Working Papers

Abstract: I study the organization of production, as summarized by the number of managers per plant, the number of workers per manager and the mean size of plants in terms of employment. First, I document that in the manufacturing sector, richer countries tend to have (i) more managers per plant, (ii) less workers per manager and (iii) larger plants on average. I then extend a knowledge-based hierarchies model of the organization of production where the communication technology depends on the managerial level in the hierarchy and the abilities of subordinates. I estimate model parameters so that the model jointly produces plant size distribution and number of managers per plant in the U.S. manufacturing sector. I quantitatively evaluate the effects of size-dependent distortions that are studied in the development literature. I find that size-dependent distortions reallocate employment and output toward simpler forms of organizations with fewer managers per plant and smaller plant size. My results show that size-dependent distortions have bigger effect on output relative to similar studies that ignore organizational differences among production units.

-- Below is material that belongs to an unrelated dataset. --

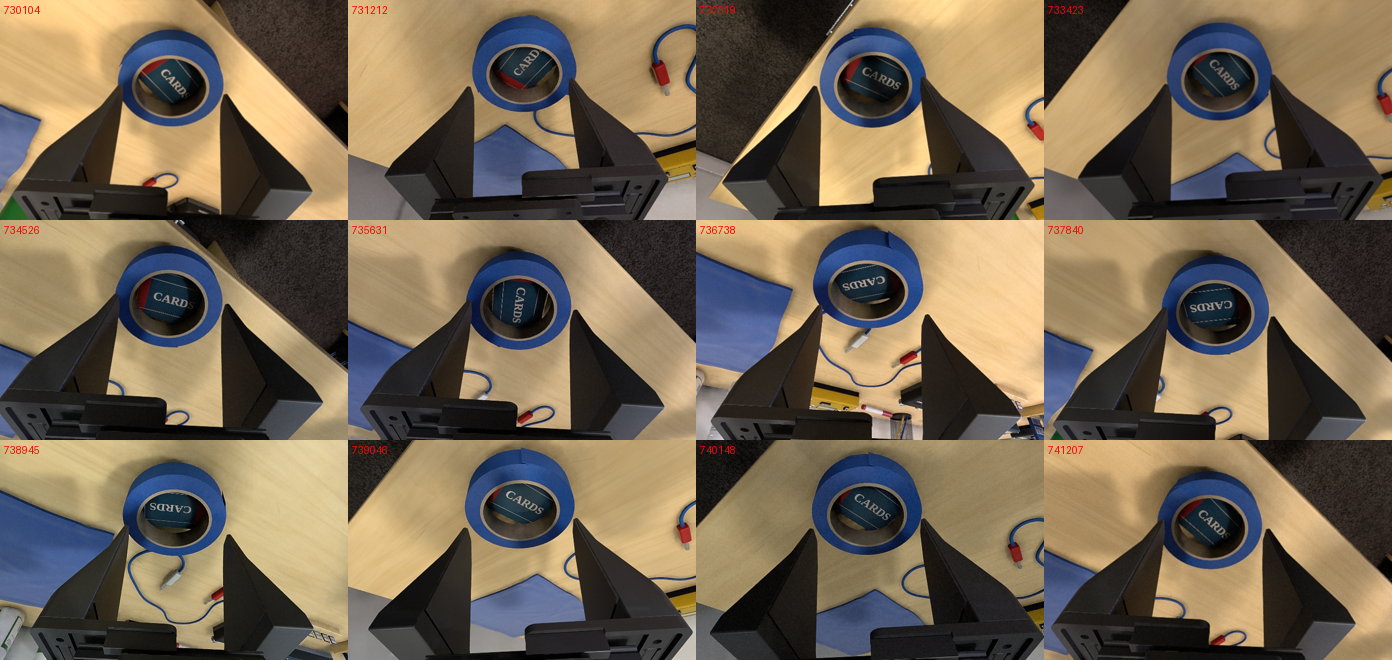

I find that when the largest, more complex, plants face distortions that are twice as large as distortions faced by smaller plants, output declines by 33.4% and the number of managers per plant falls by 30%.

Abstract: In this paper, I study the relationship between bribery, plant size and economic development. Bribery is a transfer from one party to government officials in order to `get things done'. Using the Enterprise Survey, I document that small plants spend higher fraction of their output on bribery than big plants do. Then I develop a one sector growth model in which size-dependent distortions, bribery opportunities and different plant sizes coexist. I conduct two sets of exercises in order to quantify the interplay of size-dependent distortions and bribery. First, I calibrate model parameters to generate plant size distribution of the U.S., by assuming the U.S. is free of distortions. Then I introduce size-dependent distortions to the undistorted economy and evaluate their effects with and without bribery opportunities. I find that size-dependent distortions become less distortionary in the presence of bribery opportunities and the effect of such distortions on the plant size become reversed since bigger plants are able to avoid from distortions by paying larger bribes. Subsequently, I calibrate the model with distortions and bribery opportunities to Turkish data. My results indicate that changes in the distortion level do not affect output and size significantly because managers are able to circumvent the distortions by adjusting their bribery expenditures. However, the removal of distortions can have a substantial effect on both the output and the mean size. Output in Turkey can increase by 12.3%, while the mean size can increase by almost double.


joint with Orhan Torul

The Journal of Economic Inequality, 2020, 18 (2), 239–259.

[Working Paper][Interactive]

Abstract: We investigate the evolution of Turkey’s wage, income and consumption inequalities using a cross-country comparable methodology and the Turkish Statistical Institute’s Household Budget Survey and the Survey of Income and Living Conditions micro data sets. Turkey’s wage, income and consumption inequalities all exhibit downward time trends over the 2002-2016 period. This observation aligns well with the rapid minimum wage growth over the period. While wage inequality estimates display strong countercyclicality, income and consumption inequalities exhibit rather acyclical time-series movements. While recent education premium estimates of Turkey are similar to those in the early 2000s, estimates of recent gender and experience premiums, as well as residual wage inequality are lower. Income and consumption inequality estimates exhibit similar time trends with moderate level differences, and these trends are robust to the choice of inequality metrics.